Sanksi Administrasi Pertambangan Batubara di Samarinda

Permasalahan lingkungan hidup semakin mendapat perhatian serius, khususnya di Kota Samarinda. Berbagai usaha penggalian sumber daya alam yang tidak disertai usaha maksimal dalam usaha perlindungan pencemaran dan kerusakan lingkungan memberi dampak baik postif dan negatif yang mulai dirasakan masyarakat.

Menurut M. Erwin (2008:35), “bahaya yang senantiasa mengancam kelestarian lingkungan dari waktu ke waktu ialah pencemaran dan perusakan lingkungan. Ekosistem dari suatu lingkungan dapat terganggu kelestariannya oleh karena pencemaran dan perusakan lingkungan”.

Banyaknya kegiatan pertambangan batubara di Samarinda, berdampak negatif dengan menurunnya kualitas lingkungan hidup, seperti tingkat erosi yang tinggi, terjadinya sedimentasi akibat banyaknya lahan-lahan yang terbuka, terjadinya pencemaran air asam tambang yang tidak dikelola dan diolah sehingga tidak mematuhi baku mutu air limbah yang dipersyaratkan.

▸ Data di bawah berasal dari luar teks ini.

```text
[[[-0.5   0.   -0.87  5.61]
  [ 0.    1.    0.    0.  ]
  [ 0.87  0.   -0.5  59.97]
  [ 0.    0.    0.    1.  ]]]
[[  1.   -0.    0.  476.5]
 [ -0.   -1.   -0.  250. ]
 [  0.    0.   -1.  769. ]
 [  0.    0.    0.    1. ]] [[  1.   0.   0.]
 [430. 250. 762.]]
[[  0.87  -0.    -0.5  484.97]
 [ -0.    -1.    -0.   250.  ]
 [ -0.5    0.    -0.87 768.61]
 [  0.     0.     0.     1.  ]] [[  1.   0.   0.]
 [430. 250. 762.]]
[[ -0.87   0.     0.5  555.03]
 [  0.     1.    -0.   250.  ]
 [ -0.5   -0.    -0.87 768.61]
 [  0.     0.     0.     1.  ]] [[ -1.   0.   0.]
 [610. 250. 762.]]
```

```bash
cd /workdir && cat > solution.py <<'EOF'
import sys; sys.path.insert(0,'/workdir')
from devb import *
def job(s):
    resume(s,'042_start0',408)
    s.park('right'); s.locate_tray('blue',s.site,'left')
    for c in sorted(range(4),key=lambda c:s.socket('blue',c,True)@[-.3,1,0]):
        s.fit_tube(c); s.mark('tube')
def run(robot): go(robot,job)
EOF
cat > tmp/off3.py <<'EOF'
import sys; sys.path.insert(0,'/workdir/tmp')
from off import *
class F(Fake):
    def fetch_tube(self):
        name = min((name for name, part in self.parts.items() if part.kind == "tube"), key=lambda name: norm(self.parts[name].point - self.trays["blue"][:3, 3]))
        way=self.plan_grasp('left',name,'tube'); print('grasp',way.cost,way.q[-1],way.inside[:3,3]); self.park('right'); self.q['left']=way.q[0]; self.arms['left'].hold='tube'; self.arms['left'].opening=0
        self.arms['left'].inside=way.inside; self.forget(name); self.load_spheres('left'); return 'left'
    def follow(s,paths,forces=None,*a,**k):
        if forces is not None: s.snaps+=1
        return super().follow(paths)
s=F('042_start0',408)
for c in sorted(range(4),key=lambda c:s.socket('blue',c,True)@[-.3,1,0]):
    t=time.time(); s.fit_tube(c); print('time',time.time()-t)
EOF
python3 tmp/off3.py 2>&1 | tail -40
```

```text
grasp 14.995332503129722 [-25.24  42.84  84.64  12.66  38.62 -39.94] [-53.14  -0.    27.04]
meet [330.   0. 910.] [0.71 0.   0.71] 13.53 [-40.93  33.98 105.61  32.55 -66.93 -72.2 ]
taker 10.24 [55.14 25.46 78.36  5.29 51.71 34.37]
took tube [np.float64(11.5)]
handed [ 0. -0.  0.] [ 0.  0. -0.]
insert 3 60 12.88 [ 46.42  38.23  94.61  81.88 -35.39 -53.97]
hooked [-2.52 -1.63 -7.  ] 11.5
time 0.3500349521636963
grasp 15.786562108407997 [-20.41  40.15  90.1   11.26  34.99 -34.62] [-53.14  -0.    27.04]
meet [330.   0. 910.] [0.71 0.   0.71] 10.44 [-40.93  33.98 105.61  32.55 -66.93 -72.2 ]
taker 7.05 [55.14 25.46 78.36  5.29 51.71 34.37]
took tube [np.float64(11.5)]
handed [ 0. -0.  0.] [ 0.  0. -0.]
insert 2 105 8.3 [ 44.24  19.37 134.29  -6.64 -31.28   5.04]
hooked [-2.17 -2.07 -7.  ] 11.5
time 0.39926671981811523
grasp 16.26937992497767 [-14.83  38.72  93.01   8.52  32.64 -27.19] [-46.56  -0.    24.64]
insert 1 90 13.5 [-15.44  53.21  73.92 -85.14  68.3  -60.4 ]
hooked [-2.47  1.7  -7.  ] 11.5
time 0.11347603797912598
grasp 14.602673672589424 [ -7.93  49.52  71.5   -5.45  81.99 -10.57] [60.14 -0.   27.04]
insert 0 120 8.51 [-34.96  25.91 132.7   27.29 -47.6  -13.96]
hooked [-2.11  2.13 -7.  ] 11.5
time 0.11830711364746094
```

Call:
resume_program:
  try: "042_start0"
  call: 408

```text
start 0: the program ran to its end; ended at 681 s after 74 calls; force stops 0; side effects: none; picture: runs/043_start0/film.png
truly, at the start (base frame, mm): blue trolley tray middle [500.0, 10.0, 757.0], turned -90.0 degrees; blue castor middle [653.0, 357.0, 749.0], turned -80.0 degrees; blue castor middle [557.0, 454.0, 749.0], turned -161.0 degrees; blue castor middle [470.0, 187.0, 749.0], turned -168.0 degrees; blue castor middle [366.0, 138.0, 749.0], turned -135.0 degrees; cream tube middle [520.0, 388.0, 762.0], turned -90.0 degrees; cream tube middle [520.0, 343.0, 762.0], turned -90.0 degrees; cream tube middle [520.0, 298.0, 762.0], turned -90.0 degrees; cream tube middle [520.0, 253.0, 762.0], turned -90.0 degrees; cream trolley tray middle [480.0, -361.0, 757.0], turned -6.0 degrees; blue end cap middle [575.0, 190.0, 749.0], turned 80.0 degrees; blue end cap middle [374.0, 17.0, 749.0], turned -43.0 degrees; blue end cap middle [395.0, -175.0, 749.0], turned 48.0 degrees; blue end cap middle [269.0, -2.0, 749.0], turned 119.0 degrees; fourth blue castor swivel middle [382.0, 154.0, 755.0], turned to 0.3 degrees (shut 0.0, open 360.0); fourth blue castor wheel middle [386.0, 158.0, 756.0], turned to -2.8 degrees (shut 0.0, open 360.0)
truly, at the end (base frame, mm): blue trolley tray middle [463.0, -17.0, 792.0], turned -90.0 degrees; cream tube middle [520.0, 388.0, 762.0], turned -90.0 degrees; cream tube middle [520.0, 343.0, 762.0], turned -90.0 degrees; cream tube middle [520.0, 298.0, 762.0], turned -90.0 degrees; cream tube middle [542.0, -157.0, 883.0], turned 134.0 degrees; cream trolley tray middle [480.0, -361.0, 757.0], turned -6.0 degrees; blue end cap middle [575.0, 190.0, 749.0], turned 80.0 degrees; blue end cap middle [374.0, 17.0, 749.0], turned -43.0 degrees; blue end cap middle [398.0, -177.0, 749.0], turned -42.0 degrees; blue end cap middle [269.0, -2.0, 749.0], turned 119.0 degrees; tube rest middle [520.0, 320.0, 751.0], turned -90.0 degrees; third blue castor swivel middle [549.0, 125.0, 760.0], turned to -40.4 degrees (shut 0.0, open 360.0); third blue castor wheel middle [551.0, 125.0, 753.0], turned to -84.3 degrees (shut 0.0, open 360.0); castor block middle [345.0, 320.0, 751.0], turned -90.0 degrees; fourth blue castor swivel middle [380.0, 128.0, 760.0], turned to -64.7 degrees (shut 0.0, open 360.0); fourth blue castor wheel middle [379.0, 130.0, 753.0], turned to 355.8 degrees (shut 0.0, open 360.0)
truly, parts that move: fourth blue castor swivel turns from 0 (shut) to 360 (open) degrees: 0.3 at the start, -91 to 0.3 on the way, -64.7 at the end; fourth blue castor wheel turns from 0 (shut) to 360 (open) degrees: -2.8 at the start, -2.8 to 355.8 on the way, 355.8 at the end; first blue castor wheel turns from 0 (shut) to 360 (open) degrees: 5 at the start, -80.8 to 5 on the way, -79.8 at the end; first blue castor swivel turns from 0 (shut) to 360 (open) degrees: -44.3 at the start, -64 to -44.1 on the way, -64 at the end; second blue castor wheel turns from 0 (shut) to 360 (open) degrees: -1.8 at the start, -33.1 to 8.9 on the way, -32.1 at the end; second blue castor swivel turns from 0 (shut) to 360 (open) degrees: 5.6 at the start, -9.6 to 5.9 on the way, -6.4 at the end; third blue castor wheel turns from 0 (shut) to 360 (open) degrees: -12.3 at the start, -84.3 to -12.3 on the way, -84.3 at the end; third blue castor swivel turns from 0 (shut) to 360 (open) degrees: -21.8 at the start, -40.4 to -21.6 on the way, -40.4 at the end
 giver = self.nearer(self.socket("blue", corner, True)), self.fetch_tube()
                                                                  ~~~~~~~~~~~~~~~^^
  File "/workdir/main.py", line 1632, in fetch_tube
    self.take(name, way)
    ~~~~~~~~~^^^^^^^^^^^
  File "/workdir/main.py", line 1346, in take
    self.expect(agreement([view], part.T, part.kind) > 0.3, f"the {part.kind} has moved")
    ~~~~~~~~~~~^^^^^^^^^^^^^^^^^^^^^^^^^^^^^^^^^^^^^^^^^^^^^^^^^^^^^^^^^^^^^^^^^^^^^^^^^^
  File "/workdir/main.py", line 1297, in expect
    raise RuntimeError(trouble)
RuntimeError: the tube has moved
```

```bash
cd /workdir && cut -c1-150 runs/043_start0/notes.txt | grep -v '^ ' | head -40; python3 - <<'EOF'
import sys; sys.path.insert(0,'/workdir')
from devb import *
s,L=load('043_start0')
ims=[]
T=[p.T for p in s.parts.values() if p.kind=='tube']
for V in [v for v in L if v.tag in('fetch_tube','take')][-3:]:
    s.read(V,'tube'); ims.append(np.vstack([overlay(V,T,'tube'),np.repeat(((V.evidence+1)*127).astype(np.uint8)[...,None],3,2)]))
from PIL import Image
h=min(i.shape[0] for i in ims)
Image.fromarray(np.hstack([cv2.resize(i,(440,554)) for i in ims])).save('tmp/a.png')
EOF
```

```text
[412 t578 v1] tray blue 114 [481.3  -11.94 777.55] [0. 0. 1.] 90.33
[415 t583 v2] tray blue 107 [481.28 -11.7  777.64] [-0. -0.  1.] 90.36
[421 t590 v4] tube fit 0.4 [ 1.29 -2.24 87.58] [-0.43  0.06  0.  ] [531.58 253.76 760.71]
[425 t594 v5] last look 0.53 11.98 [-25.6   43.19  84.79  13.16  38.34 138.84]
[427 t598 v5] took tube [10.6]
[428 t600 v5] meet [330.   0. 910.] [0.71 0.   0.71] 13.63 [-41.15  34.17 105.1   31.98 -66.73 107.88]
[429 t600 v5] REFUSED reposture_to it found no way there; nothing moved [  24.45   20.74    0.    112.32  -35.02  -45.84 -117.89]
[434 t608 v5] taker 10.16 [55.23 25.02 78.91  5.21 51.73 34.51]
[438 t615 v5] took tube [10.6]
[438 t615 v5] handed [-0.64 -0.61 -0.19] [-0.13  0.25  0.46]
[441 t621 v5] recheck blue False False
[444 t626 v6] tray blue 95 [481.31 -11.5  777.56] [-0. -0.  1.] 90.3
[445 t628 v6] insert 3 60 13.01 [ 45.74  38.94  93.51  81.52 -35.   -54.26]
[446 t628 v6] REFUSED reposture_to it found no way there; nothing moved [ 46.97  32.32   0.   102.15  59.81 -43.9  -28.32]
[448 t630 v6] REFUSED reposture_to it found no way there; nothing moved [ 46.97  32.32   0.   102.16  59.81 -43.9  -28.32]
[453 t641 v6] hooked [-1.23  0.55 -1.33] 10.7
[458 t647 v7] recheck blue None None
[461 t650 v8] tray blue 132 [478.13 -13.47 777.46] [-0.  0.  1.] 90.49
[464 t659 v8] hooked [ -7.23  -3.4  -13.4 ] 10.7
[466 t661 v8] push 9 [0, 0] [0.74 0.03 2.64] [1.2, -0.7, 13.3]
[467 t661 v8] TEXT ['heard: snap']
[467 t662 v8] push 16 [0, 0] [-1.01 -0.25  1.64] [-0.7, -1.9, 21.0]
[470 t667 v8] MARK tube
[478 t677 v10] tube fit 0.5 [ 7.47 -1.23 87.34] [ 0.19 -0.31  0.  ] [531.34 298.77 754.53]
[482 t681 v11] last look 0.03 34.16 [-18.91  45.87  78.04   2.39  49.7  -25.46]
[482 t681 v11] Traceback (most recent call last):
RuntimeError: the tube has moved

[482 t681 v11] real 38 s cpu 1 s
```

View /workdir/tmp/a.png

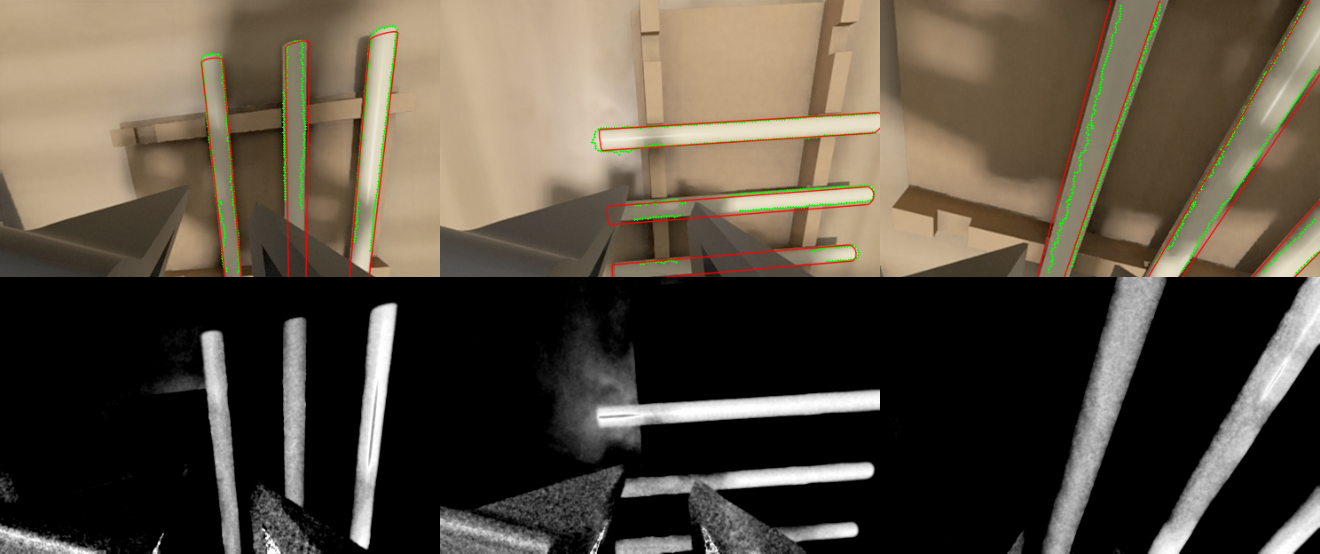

Sebagai contoh, aktifitas penambangan batubara juga menyebabkan erosi dan pendangkalan yang memicu banjir semakin sering terjadi akibat akumulasi penggalian tambang batubara di berbagai kawasan dekat sungai. Banjir yang kini kerap melanda sejumlah daerah di Kota Samarinda diyakini merupakan dampak langsung dari kerusakan lingkungan baik pada pertambangan. Banjir yang sebelumnya terjadi dalam siklus tahunan di Kota Samarinda, namun kini dalam satu tahun bisa terjadi empat kali kasus banjir besar seperti masing-masing terjadi pada 2008 dan 2009.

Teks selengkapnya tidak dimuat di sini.